1) Climate neutrality
In a fuel cell, hydrogen (H2) reacts with oxygen (O2) from the ambient air. The energy this reaction releases is converted into electricity, which is used for driving. Heat and pure water (H2O) are other products of the reaction. H2 is obtained using electrolysis, in which water is separated into hydrogen and oxygen with the aid of electricity. Generating this electricity from renewables makes the fuel-cell powertrain completely climate-neutral. Especially for large, heavy vehicles, fuel cells have a better carbon footprint than exclusively battery-electric powertrains if the CO2 emissions for production, operation, and disposal are added together. All that fuel-cell vehicles need in addition to their hydrogen tank is a much smaller battery for intermediate buffer storage. This greatly reduces their carbon footprint in production. “The advantages of the fuel cell really come into play in those areas where battery-electric powertrains don’t shine,” explains Dr. Uwe Gackstatter, president of the Bosch Powertrain Solutions division. “This means there’s no competition between fuel cells and batteries; instead, they complement each other perfectly.”
2) Potential applications
Hydrogen has a high energy density. One kilogram of hydrogen contains as much energy as 3.3 liters of diesel. To travel 100 kilometers, a passenger car needs only about one kilogram; a 40-ton truck needs a good seven kilograms. As with diesel or gasoline, it takes just a few minutes to fill an empty H2 tank and continue the journey. “Fuel cells are the first choice for transporting larger loads for many kilometers every day,” Gackstatter says, summarizing the advantages. In the EU-funded H2Haul project, Bosch is currently working with other companies to build a small fleet of fuel-cell trucks and put them on the road. In addition to mobile applications, Bosch is developing fuel-cell stacks for stationary applications with solid-oxide fuel-cell (SOFC) technology. One intended use for them is as small, distributed power stations in cities, data centers, and charge points for electric vehicles. If the Paris climate action targets are to be met, in the future hydrogen will need to power not only cars and commercial vehicles, but also trains, aircraft, and ships. The energy and steel industries are also planning to make use of hydrogen.

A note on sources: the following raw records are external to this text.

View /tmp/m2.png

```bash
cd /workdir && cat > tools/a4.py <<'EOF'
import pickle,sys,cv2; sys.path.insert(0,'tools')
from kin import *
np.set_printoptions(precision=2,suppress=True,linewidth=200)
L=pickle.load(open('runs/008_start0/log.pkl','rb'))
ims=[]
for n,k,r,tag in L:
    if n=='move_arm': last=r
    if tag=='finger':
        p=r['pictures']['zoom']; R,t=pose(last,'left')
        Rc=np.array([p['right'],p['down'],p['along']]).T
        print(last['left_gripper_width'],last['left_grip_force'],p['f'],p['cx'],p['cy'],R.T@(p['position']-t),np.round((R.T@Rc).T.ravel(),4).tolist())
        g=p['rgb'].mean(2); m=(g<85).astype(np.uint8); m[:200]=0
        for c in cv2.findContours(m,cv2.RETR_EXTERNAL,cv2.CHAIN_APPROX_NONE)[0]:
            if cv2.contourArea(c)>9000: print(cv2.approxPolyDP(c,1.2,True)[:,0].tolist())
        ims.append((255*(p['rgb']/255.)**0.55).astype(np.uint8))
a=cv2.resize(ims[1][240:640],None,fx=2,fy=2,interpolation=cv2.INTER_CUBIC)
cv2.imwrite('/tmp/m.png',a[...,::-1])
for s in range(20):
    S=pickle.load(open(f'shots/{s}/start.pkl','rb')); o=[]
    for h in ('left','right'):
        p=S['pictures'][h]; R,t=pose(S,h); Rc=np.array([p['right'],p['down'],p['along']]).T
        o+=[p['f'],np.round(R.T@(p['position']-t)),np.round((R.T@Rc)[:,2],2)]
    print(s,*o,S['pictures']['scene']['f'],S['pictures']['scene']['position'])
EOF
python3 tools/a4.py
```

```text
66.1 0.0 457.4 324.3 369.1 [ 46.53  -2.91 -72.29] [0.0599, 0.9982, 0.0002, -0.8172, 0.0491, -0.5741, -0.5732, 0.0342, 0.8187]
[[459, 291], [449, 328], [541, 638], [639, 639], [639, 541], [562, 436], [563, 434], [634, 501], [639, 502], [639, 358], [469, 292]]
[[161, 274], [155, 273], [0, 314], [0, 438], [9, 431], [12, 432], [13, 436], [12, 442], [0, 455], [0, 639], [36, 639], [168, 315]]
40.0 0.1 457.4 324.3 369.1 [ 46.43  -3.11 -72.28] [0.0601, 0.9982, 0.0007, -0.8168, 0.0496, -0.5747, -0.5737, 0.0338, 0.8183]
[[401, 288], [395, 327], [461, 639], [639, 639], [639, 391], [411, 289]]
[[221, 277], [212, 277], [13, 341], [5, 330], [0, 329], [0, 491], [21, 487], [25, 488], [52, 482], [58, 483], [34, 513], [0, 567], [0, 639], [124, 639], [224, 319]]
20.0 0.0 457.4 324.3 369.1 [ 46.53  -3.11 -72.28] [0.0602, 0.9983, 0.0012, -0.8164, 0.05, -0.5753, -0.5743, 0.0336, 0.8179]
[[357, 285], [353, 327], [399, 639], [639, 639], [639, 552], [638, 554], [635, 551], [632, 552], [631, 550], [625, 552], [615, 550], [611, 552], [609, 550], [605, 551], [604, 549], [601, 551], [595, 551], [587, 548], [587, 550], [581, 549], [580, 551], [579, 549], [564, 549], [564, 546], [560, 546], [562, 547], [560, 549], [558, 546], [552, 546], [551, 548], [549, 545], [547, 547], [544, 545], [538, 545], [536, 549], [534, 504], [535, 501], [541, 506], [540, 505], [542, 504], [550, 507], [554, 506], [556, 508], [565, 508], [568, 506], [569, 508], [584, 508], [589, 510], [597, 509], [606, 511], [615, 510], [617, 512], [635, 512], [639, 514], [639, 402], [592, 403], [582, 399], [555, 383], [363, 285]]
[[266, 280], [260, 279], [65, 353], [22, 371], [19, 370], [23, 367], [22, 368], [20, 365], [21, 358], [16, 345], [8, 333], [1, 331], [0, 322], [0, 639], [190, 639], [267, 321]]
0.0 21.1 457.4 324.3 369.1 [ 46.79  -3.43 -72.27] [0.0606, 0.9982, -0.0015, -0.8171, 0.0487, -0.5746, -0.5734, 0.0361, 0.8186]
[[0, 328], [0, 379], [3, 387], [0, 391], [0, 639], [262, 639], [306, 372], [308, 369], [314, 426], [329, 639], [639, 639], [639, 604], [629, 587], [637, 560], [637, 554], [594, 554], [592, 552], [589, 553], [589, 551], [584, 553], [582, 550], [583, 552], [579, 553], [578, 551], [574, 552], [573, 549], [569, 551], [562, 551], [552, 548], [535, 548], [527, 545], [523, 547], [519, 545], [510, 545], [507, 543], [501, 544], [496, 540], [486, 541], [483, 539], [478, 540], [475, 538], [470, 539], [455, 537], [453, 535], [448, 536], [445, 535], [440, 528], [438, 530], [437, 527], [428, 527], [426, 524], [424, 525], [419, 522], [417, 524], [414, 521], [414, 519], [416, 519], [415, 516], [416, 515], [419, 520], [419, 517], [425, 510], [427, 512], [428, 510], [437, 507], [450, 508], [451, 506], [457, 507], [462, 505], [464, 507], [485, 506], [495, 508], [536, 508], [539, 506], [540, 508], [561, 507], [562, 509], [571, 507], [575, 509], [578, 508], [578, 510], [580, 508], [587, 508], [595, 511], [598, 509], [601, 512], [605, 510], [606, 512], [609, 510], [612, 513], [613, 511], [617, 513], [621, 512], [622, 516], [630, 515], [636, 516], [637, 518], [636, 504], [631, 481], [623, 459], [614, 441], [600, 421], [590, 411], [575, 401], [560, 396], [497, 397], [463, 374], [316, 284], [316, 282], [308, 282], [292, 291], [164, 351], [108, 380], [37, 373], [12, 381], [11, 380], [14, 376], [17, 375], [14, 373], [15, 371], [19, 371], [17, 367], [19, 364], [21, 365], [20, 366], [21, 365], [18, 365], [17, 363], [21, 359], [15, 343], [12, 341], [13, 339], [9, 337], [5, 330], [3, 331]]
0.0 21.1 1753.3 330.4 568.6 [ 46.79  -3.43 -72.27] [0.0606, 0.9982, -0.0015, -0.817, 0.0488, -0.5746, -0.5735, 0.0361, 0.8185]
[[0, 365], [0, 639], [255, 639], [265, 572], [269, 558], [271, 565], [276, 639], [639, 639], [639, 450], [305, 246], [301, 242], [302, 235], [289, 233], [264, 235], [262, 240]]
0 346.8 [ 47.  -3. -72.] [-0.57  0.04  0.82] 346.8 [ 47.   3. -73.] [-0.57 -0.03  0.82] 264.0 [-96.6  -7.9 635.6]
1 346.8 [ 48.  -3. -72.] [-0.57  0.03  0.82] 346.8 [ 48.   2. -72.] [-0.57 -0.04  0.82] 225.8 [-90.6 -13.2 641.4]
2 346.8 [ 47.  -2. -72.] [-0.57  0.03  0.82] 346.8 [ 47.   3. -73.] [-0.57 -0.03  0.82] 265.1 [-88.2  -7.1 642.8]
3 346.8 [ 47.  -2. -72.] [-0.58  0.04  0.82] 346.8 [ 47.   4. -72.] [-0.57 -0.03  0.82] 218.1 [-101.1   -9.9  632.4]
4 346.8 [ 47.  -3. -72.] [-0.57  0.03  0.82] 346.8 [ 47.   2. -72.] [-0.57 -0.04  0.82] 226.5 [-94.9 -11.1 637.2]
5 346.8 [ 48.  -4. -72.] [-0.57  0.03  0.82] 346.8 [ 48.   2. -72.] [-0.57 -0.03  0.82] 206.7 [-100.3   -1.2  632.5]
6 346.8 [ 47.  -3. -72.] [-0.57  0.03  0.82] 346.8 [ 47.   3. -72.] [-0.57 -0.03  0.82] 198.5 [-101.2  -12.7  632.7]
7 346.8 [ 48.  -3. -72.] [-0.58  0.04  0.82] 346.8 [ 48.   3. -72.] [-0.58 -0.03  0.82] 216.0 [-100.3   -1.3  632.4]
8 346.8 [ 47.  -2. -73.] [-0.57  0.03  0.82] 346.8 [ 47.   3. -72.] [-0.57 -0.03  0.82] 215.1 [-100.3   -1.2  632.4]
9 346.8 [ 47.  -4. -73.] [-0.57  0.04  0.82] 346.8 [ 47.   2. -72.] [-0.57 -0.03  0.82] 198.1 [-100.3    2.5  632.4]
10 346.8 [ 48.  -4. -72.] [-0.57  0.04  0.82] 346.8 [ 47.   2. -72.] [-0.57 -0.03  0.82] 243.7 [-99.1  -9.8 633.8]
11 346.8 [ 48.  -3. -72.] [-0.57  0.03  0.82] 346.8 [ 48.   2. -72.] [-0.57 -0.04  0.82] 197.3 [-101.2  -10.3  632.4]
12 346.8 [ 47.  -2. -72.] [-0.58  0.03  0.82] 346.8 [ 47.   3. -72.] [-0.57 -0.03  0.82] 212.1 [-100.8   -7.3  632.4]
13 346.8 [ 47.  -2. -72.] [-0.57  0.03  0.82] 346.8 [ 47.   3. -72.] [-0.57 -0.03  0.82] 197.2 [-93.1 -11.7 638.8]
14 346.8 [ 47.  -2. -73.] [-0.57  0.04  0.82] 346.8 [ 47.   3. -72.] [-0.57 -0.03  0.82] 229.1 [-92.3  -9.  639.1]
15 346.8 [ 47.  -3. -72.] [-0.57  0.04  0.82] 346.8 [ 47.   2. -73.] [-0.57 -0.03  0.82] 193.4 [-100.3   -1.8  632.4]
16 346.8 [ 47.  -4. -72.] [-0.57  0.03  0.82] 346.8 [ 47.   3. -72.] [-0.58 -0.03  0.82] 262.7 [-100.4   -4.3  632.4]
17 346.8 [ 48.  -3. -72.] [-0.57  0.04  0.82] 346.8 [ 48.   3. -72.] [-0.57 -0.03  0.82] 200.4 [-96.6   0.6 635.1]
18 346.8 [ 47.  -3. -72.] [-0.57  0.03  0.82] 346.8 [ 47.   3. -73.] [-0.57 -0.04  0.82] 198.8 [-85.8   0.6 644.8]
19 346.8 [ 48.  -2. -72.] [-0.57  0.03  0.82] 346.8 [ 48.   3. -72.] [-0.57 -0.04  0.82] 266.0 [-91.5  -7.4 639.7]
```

One of the decisive factors for a powertrain’s eco-friendliness and profitability is its efficiency. This is around a quarter higher for fuel-cell vehicles than for vehicles with combustion engines. Employing recuperative braking further increases efficiency. Battery-electric vehicles, which can store electricity directly in the vehicle and use it for propulsion, are even more effective. However, since energy production and energy demand do not always coincide in time and location, electricity from wind and solar plants often remains unused because it cannot find a consumer and cannot be stored. This is where hydrogen comes into its own. The surplus electricity can be used to produce it in a decentralized way, ready for flexible storage and transportation.
The cost of green hydrogen will come down considerably when production capacities are expanded and the price of electricity generated from renewables declines. The Hydrogen Council, an association of over 90 international companies, expects costs for many hydrogen applications to fall by half in the next ten years – making them competitive with other technologies. Bosch is currently working with the startup Powercell to develop the stack, the core of the fuel cell, and make it market-ready, with manufacturing to follow. The goal is a high-performance solution that can be manufactured at low cost. “In the medium term, using a vehicle with a fuel cell won’t be more expensive than using one with a conventional powertrain,” Gackstatter says.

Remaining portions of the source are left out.